Lease operating expenses increased $89.3 million for the year ended December 31, 2013, primarily due to $73.4 million of expenses on properties acquired in 2012 and our development of these properties in 2013. Lease operating expenses were $11.44 per Boe in 2013 compared to $14.49 per Boe in 2012. The decrease per Boe is primarily due to lower operating expenses per Boe on the newly developed properties. As we continue to strive for operational efficiencies and divest non-core properties with higher operating costs our lease operating expense per Boe should decline.

Workover and other expenses increased $1.8 million for the year ended December 31, 2013 compared to the same period in 2012 primarily due to $3.2 million of expenses associated with increased activity on acquired properties as we continue to develop these areas.

Taxes other than income increased $69.4 million for the year ended December 31, 2013 as compared to the same period in 2012 primarily due to increased production from the development of the properties we acquired in 2012. Most production taxes are based on realized prices at the wellhead. As revenues or volumes from oil and natural gas sales increase or decrease, production taxes on these sales also increase or decrease proportionately. On a per unit basis, taxes other than income were $7.28 per Boe and $5.59 per Boe, for the years ended 2013 and 2012, respectively.

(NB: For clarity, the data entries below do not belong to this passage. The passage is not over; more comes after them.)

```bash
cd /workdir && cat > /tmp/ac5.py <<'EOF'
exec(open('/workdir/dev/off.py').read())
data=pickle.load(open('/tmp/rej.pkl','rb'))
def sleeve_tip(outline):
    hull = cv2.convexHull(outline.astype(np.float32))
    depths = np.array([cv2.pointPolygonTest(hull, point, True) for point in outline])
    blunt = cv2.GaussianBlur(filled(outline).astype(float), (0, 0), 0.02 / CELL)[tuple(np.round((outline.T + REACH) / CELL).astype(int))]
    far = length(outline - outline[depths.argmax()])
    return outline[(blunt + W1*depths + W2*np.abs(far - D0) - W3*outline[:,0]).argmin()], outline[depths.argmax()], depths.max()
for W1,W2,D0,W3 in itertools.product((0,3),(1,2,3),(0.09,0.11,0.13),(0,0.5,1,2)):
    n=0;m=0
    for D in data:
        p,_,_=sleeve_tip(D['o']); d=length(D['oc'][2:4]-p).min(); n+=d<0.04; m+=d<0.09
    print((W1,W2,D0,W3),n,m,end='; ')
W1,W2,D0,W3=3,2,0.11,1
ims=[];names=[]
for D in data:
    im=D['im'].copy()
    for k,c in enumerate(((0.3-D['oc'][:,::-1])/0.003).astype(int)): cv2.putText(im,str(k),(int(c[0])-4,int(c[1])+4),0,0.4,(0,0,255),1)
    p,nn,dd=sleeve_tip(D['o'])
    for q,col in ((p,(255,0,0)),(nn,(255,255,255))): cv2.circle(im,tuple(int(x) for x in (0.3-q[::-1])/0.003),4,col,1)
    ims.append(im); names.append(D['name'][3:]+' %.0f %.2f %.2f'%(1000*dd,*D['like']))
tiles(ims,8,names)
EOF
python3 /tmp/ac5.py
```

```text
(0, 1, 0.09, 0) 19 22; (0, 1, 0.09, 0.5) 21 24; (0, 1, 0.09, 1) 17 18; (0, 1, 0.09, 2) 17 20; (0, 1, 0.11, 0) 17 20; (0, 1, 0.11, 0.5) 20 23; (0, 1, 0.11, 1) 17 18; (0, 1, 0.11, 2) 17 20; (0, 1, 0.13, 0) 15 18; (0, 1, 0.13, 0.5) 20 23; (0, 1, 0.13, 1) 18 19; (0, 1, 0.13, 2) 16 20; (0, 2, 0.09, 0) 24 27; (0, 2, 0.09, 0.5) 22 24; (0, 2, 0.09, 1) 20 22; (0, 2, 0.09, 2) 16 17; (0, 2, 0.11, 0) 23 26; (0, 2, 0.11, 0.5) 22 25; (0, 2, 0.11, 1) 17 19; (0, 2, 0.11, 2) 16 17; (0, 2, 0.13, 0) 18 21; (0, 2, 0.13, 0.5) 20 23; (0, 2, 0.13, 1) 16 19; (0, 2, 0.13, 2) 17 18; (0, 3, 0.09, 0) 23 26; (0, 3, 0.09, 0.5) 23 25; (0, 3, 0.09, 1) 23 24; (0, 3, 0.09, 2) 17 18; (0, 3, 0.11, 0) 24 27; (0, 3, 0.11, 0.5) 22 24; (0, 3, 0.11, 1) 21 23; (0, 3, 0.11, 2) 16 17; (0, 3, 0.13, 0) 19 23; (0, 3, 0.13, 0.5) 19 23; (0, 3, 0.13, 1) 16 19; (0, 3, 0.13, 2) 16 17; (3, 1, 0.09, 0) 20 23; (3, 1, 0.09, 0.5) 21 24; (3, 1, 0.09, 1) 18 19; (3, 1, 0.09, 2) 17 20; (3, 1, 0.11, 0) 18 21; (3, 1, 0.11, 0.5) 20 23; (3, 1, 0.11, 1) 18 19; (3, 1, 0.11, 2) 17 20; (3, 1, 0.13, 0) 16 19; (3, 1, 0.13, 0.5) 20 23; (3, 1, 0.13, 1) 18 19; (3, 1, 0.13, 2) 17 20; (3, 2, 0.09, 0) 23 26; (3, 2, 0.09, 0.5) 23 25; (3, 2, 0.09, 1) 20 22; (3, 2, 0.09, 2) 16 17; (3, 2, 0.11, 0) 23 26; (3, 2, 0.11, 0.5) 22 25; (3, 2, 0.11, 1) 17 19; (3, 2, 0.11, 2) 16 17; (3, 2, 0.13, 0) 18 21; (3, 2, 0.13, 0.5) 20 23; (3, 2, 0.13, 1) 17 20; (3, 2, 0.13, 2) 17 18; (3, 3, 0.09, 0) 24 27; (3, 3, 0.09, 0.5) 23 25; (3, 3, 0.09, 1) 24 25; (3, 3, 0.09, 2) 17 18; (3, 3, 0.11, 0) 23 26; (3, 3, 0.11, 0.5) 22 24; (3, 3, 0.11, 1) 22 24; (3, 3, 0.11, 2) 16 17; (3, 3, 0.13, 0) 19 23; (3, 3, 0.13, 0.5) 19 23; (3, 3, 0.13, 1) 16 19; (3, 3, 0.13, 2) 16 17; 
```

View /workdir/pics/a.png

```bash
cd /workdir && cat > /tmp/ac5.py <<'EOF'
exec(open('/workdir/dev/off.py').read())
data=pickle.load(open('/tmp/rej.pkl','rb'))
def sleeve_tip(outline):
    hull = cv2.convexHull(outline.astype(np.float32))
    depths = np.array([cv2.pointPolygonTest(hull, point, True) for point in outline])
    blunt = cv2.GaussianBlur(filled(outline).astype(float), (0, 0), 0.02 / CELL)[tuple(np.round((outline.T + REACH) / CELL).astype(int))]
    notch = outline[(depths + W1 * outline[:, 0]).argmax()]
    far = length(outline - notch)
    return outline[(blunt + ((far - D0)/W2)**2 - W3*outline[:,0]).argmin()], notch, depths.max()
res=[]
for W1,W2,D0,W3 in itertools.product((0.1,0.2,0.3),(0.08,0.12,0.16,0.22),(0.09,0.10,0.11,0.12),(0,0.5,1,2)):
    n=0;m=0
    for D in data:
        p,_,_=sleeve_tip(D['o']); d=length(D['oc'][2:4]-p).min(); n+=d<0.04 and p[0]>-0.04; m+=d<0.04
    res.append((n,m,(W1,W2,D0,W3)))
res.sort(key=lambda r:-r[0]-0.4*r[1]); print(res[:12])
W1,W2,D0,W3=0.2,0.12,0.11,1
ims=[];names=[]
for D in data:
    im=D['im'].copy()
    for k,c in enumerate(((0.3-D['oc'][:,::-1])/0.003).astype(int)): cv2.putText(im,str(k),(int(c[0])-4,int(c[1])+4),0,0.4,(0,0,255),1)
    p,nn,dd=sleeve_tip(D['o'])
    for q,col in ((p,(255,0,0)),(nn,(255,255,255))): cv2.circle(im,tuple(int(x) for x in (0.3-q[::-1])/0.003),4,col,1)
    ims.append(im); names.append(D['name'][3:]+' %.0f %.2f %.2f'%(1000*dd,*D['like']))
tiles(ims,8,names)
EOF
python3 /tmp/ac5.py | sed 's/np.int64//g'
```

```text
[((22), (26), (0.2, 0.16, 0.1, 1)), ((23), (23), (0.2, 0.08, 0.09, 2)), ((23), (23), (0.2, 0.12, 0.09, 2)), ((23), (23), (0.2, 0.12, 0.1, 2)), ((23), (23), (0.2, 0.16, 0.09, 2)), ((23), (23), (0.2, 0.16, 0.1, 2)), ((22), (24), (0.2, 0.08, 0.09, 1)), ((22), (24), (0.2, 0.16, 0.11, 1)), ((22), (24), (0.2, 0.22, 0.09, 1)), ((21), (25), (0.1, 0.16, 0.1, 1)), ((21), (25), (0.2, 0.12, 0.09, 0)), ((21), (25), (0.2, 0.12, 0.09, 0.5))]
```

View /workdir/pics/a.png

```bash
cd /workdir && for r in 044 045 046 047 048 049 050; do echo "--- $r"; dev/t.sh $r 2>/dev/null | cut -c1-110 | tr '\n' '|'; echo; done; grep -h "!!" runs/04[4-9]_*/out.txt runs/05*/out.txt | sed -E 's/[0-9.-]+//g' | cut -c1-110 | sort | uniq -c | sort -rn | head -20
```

The increase on a per Boe basis in 2013 is driven by increased production and revenue in our Bakken / Three Forks area which has higher production tax rates than our other areas.

Gathering and other expenses for the year ended December 31, 2013 and 2012 were $11.7 million and $0.5 million, respectively. In 2013, approximately $3.4 million of these expenses were attributable to midstream infrastructure that we developed in our Woodbine and Utica / Point Pleasant operating areas and approximately $8.3 million relates to gathering and other fees paid on our oil and natural gas production.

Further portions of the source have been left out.